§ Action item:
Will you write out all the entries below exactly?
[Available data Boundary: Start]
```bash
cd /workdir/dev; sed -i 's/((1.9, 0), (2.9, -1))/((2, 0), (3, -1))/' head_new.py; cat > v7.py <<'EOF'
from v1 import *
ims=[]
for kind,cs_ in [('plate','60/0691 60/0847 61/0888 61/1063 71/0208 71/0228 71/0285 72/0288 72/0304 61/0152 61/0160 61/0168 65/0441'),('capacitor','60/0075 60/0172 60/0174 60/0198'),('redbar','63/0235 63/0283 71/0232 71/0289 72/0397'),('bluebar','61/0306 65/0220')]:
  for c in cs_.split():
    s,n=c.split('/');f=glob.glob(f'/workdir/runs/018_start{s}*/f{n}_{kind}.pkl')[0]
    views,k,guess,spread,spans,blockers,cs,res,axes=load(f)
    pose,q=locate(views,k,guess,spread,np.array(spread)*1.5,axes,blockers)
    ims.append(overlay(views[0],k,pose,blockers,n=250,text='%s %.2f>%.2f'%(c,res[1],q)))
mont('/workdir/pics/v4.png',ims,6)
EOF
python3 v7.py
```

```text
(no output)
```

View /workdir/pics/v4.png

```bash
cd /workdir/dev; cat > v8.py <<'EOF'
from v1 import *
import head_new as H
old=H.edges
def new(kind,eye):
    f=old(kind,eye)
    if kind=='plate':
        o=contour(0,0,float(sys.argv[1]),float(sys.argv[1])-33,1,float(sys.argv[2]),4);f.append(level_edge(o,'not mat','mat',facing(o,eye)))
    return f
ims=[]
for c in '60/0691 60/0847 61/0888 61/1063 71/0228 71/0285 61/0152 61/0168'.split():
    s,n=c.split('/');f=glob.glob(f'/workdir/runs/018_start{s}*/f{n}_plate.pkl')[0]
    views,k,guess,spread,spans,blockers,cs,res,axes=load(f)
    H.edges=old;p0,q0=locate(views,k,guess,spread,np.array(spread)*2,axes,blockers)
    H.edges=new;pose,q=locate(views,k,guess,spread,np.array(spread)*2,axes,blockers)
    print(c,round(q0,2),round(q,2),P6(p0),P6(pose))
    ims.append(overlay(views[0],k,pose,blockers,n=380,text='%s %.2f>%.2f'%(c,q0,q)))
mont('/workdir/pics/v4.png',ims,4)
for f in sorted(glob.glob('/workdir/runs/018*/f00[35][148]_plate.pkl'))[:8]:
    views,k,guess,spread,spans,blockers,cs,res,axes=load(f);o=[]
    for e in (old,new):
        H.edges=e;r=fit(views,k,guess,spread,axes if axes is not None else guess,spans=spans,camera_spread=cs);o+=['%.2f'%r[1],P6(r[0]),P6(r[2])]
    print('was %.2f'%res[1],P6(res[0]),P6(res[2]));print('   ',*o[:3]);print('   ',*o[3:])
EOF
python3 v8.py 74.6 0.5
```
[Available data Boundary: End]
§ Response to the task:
```bash
cd /workdir/dev; sed -i 's/((1.9, 0), (2.9, -1))/((2, 0), (3, -1))/' head_new.py; cat > v7.py <<'EOF'
from v1 import *
ims=[]
for kind,cs_ in [('plate','60/0691 60/0847 61/0888 61/1063 71/0208 71/0228 71/0285 72/0288 72/0304 61/0152 61/0160 61/0168 65/0441'),('capacitor','60/0075 60/0172 60/0174 60/0198'),('redbar','63/0235 63/0283 71/0232 71/0289 72/0397'),('bluebar','61/0306 65/0220')]:
  for c in cs_.split():
    s,n=c.split('/');f=glob.glob(f'/workdir/runs/018_start{s}*/f{n}_{kind}.pkl')[0]
    views,k,guess,spread,spans,blockers,cs,res,axes=load(f)
    pose,q=locate(views,k,guess,spread,np.array(spread)*1.5,axes,blockers)
    ims.append(overlay(views[0],k,pose,blockers,n=250,text='%s %.2f>%.2f'%(c,res[1],q)))
mont('/workdir/pics/v4.png',ims,6)
EOF
python3 v7.py
```

```text
(no output)
```

View /workdir/pics/v4.png

```bash
cd /workdir/dev; cat > v8.py <<'EOF'
from v1 import *
import head_new as H
old=H.edges
def new(kind,eye):
    f=old(kind,eye)
    if kind=='plate':
        o=contour(0,0,float(sys.argv[1]),float(sys.argv[1])-33,1,float(sys.argv[2]),4);f.append(level_edge(o,'not mat','mat',facing(o,eye)))
    return f
ims=[]
for c in '60/0691 60/0847 61/0888 61/1063 71/0228 71/0285 61/0152 61/0168'.split():
    s,n=c.split('/');f=glob.glob(f'/workdir/runs/018_start{s}*/f{n}_plate.pkl')[0]
    views,k,guess,spread,spans,blockers,cs,res,axes=load(f)
    H.edges=old;p0,q0=locate(views,k,guess,spread,np.array(spread)*2,axes,blockers)
    H.edges=new;pose,q=locate(views,k,guess,spread,np.array(spread)*2,axes,blockers)
    print(c,round(q0,2),round(q,2),P6(p0),P6(pose))
    ims.append(overlay(views[0],k,pose,blockers,n=380,text='%s %.2f>%.2f'%(c,q0,q)))
mont('/workdir/pics/v4.png',ims,4)
for f in sorted(glob.glob('/workdir/runs/018*/f00[35][148]_plate.pkl'))[:8]:
    views,k,guess,spread,spans,blockers,cs,res,axes=load(f);o=[]
    for e in (old,new):
        H.edges=e;r=fit(views,k,guess,spread,axes if axes is not None else guess,spans=spans,camera_spread=cs);o+=['%.2f'%r[1],P6(r[0]),P6(r[2])]
    print('was %.2f'%res[1],P6(res[0]),P6(res[2]));print('   ',*o[:3]);print('   ',*o[3:])
EOF
python3 v8.py 74.6 0.5
```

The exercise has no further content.